– Это нервы, Том, извини, ты ведь ее знаешь.
– Он суслик, – заходилась от смеха Богунка, пытаясь сбросить руку Славика. – Смешной суслик!
Томаш держал в руке рюмку, он снова побледнел – наверное, ему и впрямь было плохо.
– Пардон! – Он как во сне поднялся из-за стола, нашел в себе еще силы поклониться Богунке и поспешил в туалет.
– Ступайте за ним, – заботливо сказал Славик и обнял жену за плечи. – Он переутомился. Мы все переутомились. У нас в редакции страшная запарка.
13
У Геды всегда был вкус. Мы сидели в углу комнаты в удобных мешкообразных креслах, и между нами стоял низкий круглый столик с углублением посередине, частично заполненным бутылками «Отца Нормана», кубинского «Рондо» и фиолетового «Болса». Я представил себе, как этим последним Геда врачует сердца своих отчаявшихся читательниц.
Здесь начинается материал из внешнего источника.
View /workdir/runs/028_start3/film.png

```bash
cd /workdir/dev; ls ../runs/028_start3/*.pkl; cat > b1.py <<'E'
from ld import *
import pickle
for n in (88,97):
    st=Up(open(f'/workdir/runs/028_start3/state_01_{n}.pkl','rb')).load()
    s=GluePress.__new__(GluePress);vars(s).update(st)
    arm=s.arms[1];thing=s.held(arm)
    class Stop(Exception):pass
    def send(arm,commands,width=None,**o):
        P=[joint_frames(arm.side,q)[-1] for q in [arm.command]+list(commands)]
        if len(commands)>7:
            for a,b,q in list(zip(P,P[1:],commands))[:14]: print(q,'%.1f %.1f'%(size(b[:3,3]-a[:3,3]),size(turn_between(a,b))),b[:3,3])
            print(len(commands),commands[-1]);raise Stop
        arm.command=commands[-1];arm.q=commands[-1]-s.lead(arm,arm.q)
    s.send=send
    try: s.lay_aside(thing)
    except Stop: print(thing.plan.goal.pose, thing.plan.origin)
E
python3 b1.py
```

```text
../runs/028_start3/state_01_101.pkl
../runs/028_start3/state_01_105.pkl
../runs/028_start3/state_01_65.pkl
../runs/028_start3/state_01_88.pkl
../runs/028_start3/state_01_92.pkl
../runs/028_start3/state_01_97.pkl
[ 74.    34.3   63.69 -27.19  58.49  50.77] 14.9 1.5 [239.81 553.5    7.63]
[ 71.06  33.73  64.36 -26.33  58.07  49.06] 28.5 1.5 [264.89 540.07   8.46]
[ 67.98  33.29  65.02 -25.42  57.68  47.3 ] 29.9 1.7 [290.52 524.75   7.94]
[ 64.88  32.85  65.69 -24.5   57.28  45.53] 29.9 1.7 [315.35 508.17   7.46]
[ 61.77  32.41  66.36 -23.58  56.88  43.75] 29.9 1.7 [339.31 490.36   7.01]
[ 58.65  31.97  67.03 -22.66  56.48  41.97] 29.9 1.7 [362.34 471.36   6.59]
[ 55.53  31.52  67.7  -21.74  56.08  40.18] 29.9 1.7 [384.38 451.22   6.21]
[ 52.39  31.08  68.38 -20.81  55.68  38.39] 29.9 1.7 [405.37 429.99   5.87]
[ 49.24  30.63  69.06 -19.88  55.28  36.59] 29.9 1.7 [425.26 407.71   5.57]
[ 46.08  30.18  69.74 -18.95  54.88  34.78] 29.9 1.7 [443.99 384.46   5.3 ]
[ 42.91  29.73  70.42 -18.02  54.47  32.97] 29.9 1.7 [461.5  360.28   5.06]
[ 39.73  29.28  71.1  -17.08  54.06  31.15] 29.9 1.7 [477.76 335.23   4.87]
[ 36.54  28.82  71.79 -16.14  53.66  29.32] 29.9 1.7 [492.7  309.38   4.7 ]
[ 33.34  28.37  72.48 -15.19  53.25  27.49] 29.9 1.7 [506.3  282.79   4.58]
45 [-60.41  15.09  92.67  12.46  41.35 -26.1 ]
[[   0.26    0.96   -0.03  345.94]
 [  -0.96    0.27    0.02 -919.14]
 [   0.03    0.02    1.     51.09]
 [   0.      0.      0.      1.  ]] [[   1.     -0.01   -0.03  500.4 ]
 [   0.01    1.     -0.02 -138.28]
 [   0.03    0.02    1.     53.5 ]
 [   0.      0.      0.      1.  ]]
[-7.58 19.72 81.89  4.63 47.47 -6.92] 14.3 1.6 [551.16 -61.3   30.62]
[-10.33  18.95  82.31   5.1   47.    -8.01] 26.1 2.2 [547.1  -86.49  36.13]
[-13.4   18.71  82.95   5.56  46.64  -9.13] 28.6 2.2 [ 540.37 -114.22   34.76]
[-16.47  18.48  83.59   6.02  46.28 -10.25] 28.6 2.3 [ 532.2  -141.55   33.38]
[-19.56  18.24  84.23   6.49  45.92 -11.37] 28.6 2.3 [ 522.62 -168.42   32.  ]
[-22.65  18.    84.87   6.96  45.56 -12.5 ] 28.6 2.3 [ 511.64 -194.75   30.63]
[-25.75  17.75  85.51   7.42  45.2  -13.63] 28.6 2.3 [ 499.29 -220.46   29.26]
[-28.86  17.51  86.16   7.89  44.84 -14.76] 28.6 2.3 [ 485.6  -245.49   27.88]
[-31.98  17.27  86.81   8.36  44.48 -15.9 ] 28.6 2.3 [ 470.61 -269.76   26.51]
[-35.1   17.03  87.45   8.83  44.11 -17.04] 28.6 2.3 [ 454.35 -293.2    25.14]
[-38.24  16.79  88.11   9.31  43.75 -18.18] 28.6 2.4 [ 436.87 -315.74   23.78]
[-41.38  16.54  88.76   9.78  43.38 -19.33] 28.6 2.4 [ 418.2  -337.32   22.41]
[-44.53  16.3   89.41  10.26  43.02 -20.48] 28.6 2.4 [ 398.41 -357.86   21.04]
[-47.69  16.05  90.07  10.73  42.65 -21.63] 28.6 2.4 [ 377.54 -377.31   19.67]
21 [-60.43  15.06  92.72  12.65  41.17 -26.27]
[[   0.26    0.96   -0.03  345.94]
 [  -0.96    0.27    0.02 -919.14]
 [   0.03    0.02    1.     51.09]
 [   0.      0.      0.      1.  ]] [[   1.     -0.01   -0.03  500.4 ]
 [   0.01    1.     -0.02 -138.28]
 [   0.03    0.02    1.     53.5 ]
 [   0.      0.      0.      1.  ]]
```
Свет полз в наш угол из другого конца комнаты. Его источником была змеевидная белая трубка. На столе стояла еще пепельница с рекламой пива «Туборг», хрустальная двухъярусная сигаретница и две чашечки кофе.
– Ужасно! – У Геды было серьезное, сочувствующее лицо; газовый камин, как настоящий, создавал уют.
– Думаю, я здорово влип.
– Но если ты не виноват…
Я пожал плечами:
– Факты я тебе изложил.
Она задумчиво курила. На ней были широкие черные бархатные брюки, розовая шелковая блузка со свободными рукавами и шарф – одним его концом она играла, а другой прикрывал глубокий вырез.
– Что будем делать? – спросила она деловито.
Я невольно улыбнулся. Вот ведь какой хороший товарищ моя бывшая жена! Итак, что же мы будем делать?
– Не знаю.
– А ты думаешь, Бонди…
Уже отдохнувший, я пытался описать Геде случившееся как можно вразумительней.
– Завтра я этому капитану позвоню.
– Нет.
– Почему?
– Бонди мог быть у нее вчера вечером, но мог и не быть. Ты думаешь, они это не выяснят?
– Не знаю.
– Лучше подожди. А самоубийство исключено?
Я кивнул. Все, что я рассказал Геде, я рассказал как нельзя точнее, но о некоторых подробностях все же умолчал. Например, о том, что на черенке ножа были вырезаны наши с Зузаной инициалы.
– Может, это сделал какой-нибудь сумасшедший?
– Как это? – спросил я недоверчиво.
– Ну, какой-нибудь отвергнутый поклонник.
– Глупости. Единственным отвергнутым поклонником там был я.
– Да, вы ведь, кажется, решили расстаться?
Она спрашивала, хотя отлично знала, что это так. И что она внесла в это немалый вклад.
– Но я не имела в виду никого из знакомых, – сказала Геда, – наоборот, кого-то совершенно неизвестного. Какого-нибудь увальня из медвежьего угла, который вырезал все ее фото, пялился на нее по телевизору, а жена у него сбежала с цыганом – вот он и помчался в Прагу предложить Черной руку и сердце.
– Ну да, а в сумке вез ей гуся, – перебил я Геду, – но так как Зузанка не хотела и слышать ни о замужестве, ни о гусе, этот увалень схватил нож для бумаги и убил ее… Так ты себе представляешь? – прибавил я иронически.
– Я размышляю, – сказала Геда. – Знаешь, сколько у известных людей безвестных поклонников?
– Не знаю, – отрезал я, – но считаю, что безвестные поклонники не ходят к своим кумирам с тем, чтобы убить их, а потом аккуратно стереть отпечатки пальцев и все такое…
– Во что была Зузана одета? – неожиданно спросила Геда.
– Одета?
– Когда ты ее нашел.
– В черную блузку и джинсы, расшитые сердечками и бабочками.
– А днем, когда заезжала к тебе в Труддом?
– Тогда на ней было платье, – вспомнил я. – Такое длинное, концертное. Для телевидения.